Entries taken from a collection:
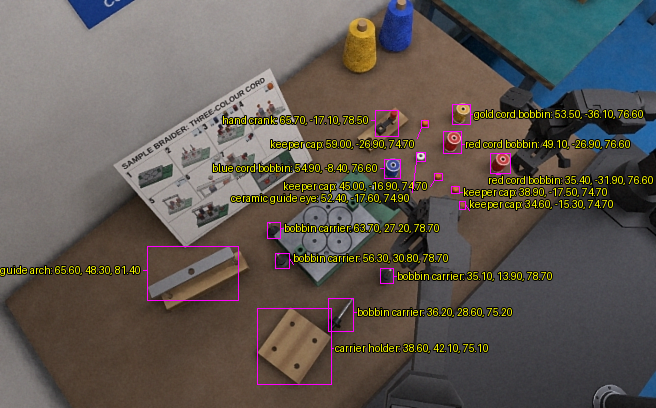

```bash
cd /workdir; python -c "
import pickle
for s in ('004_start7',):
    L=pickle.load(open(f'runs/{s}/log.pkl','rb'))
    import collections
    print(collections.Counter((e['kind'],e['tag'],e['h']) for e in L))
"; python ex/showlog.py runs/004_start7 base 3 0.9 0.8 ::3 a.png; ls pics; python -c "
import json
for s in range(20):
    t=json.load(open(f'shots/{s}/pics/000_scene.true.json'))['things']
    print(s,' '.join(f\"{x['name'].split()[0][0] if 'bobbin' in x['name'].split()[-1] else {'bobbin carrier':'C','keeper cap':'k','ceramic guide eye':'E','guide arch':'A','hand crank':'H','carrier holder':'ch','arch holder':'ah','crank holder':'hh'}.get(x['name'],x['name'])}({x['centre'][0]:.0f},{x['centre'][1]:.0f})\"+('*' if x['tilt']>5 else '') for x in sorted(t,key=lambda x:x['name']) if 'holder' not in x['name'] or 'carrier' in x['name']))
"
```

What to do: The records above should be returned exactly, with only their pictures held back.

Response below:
```bash
cd /workdir; python -c "
import pickle
for s in ('004_start7',):
    L=pickle.load(open(f'runs/{s}/log.pkl','rb'))
    import collections
    print(collections.Counter((e['kind'],e['tag'],e['h']) for e in L))
"; python ex/showlog.py runs/004_start7 base 3 0.9 0.8 ::3 a.png; ls pics; python -c "
import json
for s in range(20):
    t=json.load(open(f'shots/{s}/pics/000_scene.true.json'))['things']
    print(s,' '.join(f\"{x['name'].split()[0][0] if 'bobbin' in x['name'].split()[-1] else {'bobbin carrier':'C','keeper cap':'k','ceramic guide eye':'E','guide arch':'A','hand crank':'H','carrier holder':'ch','arch holder':'ah','crank holder':'hh'}.get(x['name'],x['name'])}({x['centre'][0]:.0f},{x['centre'][1]:.0f})\"+('*' if x['tilt']>5 else '') for x in sorted(t,key=lambda x:x['name']) if 'holder' not in x['name'] or 'carrier' in x['name']))
"
```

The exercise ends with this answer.